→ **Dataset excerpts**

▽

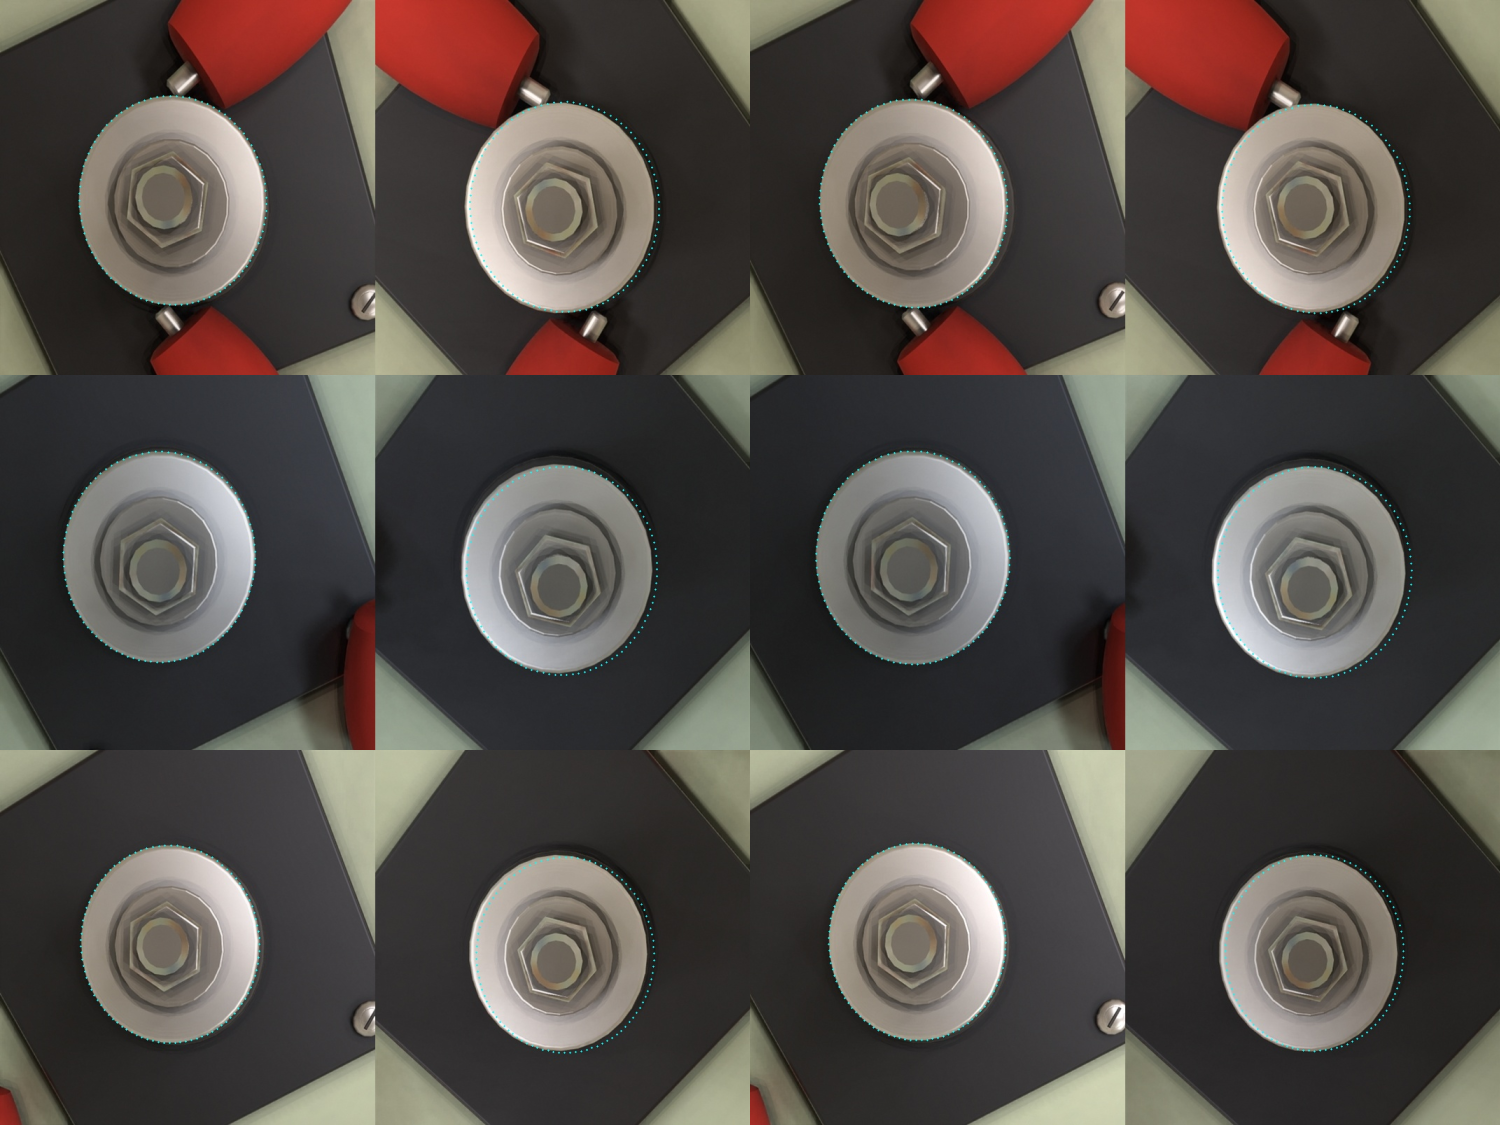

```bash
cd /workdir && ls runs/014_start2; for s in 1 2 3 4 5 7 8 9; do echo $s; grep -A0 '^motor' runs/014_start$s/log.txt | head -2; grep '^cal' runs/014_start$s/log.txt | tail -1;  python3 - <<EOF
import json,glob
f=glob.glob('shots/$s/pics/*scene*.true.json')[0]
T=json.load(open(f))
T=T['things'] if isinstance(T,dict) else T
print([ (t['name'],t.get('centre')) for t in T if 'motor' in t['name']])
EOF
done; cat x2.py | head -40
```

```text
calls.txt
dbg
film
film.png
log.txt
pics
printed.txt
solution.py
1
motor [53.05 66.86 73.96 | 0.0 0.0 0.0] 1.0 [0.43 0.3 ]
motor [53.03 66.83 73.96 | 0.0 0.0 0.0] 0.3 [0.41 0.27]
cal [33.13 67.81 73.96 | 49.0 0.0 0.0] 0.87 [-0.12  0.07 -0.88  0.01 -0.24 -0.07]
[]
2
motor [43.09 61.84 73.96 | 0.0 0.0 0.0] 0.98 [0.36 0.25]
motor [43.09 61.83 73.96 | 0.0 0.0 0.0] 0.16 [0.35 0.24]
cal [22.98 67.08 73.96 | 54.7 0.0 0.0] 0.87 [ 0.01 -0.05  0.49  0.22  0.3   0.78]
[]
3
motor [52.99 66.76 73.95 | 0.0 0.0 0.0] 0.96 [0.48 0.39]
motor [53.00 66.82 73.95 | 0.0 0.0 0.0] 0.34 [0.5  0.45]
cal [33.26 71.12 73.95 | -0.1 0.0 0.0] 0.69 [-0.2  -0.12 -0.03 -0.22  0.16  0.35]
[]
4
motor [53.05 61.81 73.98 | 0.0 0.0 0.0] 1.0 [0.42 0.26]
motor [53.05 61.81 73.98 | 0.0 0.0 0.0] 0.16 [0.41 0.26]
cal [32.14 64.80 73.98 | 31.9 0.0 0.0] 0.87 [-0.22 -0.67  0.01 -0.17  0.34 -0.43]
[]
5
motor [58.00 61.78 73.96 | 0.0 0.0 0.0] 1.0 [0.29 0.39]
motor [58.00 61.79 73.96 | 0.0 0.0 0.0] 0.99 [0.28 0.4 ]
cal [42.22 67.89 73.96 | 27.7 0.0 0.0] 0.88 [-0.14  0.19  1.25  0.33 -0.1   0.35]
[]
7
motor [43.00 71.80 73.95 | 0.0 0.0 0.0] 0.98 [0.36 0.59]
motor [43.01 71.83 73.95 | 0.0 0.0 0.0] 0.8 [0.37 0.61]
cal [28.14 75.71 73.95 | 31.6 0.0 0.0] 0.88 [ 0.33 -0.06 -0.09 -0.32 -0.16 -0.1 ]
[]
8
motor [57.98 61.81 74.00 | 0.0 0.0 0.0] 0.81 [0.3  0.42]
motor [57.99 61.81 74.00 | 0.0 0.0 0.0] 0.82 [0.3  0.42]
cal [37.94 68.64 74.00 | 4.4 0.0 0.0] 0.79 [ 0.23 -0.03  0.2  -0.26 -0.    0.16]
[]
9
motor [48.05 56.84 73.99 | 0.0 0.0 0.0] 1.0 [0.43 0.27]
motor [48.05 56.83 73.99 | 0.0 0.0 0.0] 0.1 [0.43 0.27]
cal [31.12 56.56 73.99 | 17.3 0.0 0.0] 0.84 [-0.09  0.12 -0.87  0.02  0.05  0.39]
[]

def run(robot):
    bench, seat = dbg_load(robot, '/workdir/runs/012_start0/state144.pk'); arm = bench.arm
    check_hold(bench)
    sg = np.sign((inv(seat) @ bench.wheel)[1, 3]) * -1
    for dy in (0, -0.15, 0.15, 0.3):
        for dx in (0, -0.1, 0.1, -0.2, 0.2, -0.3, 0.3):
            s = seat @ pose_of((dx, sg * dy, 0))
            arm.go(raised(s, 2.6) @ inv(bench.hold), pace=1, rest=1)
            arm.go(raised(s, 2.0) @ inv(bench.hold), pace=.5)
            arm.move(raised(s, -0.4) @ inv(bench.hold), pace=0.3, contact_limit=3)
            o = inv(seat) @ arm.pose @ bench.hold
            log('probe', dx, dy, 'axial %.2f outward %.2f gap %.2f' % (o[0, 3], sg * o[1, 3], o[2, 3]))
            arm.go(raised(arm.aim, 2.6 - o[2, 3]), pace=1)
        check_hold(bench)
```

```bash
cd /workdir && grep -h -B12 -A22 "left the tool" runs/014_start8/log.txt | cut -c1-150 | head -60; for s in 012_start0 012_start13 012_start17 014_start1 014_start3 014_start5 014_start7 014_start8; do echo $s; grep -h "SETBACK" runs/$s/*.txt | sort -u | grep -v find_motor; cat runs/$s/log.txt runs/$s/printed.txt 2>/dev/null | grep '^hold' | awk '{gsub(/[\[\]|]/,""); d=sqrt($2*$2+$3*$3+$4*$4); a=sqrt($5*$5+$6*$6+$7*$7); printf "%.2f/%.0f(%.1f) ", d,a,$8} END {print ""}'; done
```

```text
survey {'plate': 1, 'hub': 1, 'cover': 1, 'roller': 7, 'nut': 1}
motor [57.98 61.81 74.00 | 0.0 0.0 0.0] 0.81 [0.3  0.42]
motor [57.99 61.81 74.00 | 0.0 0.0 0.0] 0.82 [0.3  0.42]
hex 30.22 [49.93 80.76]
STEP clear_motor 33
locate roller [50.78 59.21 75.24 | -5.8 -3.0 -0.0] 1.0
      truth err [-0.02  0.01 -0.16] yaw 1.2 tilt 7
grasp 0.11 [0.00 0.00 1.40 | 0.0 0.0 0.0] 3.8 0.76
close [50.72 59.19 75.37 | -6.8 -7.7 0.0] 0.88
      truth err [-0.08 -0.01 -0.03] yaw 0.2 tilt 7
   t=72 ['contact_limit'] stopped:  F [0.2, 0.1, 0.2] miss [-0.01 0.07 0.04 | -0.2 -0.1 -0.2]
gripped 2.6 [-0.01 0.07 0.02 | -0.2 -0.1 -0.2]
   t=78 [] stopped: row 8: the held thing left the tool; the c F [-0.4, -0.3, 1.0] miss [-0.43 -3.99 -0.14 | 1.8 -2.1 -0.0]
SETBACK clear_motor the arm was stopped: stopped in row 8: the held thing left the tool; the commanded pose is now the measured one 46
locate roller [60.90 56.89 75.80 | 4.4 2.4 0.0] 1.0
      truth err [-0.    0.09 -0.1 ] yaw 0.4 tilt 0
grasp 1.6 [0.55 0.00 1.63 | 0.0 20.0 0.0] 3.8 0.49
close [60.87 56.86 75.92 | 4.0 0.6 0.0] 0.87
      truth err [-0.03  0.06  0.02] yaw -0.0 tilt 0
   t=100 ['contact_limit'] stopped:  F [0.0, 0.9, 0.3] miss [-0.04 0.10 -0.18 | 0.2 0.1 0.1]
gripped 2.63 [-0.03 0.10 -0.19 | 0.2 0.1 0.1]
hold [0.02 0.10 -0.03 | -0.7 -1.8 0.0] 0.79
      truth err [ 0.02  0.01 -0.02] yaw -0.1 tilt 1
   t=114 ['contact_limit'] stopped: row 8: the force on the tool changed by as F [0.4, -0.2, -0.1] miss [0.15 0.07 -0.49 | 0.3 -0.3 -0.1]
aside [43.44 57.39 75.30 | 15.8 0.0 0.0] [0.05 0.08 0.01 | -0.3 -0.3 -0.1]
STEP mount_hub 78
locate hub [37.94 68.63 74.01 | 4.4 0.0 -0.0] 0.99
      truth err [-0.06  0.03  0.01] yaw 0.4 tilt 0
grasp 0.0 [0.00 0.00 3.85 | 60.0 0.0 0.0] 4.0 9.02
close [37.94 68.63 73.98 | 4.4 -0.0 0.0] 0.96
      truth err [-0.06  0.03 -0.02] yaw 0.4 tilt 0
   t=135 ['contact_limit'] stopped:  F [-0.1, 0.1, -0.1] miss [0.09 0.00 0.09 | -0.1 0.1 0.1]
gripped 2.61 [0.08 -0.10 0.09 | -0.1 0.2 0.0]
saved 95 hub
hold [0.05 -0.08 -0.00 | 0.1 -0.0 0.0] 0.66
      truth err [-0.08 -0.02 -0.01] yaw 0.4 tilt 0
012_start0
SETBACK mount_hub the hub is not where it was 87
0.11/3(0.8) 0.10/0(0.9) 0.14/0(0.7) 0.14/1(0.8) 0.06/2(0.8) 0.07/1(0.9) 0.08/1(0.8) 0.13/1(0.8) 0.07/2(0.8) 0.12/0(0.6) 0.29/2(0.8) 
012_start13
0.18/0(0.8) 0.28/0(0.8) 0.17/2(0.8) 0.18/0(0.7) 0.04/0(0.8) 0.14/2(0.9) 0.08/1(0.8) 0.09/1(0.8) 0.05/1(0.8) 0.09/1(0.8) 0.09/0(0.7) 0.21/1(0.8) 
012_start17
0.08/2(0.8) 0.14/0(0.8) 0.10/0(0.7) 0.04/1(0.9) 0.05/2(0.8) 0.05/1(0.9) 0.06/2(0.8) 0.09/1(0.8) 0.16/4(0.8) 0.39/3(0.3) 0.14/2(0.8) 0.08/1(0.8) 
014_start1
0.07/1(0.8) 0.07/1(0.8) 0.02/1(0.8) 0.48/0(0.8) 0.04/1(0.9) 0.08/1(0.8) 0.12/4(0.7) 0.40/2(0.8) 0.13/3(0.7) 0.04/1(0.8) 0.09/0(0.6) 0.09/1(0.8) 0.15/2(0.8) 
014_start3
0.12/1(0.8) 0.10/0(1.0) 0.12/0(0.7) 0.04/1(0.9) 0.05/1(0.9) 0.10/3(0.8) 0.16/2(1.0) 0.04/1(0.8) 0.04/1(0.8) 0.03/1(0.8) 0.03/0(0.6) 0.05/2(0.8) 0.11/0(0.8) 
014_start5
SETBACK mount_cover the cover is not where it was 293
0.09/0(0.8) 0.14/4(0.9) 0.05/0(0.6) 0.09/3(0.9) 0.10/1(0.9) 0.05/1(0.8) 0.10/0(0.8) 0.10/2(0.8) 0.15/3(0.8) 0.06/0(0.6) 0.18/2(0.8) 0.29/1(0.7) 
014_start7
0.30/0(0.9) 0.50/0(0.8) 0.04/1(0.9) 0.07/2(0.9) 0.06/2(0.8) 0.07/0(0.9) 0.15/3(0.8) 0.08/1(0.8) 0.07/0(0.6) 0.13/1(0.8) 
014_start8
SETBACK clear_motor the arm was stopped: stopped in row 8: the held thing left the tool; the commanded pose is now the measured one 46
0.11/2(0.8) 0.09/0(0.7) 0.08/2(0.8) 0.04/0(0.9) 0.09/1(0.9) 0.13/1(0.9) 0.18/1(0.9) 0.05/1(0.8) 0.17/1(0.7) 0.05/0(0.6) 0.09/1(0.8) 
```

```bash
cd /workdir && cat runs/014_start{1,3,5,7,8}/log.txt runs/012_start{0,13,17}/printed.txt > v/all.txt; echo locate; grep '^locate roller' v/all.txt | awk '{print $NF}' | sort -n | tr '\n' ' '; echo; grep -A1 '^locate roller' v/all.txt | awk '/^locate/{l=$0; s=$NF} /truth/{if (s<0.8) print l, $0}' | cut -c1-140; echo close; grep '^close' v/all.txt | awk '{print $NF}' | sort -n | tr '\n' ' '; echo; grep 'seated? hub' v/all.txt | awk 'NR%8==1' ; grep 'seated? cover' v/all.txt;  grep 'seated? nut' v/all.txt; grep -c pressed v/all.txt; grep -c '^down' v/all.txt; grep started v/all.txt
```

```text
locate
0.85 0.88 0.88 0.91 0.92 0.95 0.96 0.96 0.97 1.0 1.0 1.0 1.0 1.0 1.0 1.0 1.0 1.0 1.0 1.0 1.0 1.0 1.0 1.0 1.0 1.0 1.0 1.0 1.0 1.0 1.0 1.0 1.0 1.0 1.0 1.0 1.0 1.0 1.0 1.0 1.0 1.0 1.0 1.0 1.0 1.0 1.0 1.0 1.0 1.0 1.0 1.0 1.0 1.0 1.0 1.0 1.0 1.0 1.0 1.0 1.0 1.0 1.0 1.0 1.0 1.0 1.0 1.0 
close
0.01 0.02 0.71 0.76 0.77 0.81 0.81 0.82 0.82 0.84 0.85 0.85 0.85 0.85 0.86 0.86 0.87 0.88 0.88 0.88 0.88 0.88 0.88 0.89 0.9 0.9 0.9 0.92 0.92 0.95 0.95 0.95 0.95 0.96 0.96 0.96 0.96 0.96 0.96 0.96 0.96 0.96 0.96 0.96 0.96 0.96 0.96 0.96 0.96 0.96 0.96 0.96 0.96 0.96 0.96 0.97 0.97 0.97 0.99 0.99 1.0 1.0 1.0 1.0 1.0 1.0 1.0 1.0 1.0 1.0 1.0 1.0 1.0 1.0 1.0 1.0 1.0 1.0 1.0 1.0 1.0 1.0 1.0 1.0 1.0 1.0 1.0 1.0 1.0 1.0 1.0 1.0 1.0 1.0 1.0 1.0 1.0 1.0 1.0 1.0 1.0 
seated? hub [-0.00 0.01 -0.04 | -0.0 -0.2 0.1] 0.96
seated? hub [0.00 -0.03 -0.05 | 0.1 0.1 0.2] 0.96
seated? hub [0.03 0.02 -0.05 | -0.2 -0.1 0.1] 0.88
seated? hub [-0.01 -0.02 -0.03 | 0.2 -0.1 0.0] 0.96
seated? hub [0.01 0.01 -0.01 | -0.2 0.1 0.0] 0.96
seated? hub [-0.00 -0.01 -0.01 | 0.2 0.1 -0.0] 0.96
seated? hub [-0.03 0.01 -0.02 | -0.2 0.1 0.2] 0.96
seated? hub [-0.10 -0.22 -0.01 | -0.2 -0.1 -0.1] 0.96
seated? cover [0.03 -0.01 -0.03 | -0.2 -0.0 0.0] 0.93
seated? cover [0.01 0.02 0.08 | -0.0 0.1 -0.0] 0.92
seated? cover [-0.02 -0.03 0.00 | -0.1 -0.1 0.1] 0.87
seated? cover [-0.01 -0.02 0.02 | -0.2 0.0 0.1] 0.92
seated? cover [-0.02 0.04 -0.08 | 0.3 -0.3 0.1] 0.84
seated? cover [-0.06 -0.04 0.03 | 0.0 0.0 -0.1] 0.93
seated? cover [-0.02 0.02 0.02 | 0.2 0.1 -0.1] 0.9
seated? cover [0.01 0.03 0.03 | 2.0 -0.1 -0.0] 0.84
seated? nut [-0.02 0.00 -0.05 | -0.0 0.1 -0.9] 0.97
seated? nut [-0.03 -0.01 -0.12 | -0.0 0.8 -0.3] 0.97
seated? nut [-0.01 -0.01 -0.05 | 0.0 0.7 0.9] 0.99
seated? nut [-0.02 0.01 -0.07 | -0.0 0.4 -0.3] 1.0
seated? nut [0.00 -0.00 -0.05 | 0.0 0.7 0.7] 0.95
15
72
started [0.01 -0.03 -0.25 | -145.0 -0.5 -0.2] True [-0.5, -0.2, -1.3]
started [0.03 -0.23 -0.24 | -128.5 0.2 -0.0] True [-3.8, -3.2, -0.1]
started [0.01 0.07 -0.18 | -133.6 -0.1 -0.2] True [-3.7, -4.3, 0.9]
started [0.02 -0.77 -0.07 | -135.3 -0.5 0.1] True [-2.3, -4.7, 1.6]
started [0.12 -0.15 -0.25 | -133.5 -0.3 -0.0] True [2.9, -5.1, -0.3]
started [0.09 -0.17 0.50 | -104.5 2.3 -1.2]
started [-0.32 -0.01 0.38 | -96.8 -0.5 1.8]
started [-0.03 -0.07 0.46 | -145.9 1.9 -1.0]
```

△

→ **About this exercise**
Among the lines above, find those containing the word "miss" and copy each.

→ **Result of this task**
   t=72 ['contact_limit'] stopped:  F [0.2, 0.1, 0.2] miss [-0.01 0.07 0.04 | -0.2 -0.1 -0.2]
   t=78 [] stopped: row 8: the held thing left the tool; the c F [-0.4, -0.3, 1.0] miss [-0.43 -3.99 -0.14 | 1.8 -2.1 -0.0]
   t=100 ['contact_limit'] stopped:  F [0.0, 0.9, 0.3] miss [-0.04 0.10 -0.18 | 0.2 0.1 0.1]
   t=114 ['contact_limit'] stopped: row 8: the force on the tool changed by as F [0.4, -0.2, -0.1] miss [0.15 0.07 -0.49 | 0.3 -0.3 -0.1]
   t=135 ['contact_limit'] stopped:  F [-0.1, 0.1, -0.1] miss [0.09 0.00 0.09 | -0.1 0.1 0.1]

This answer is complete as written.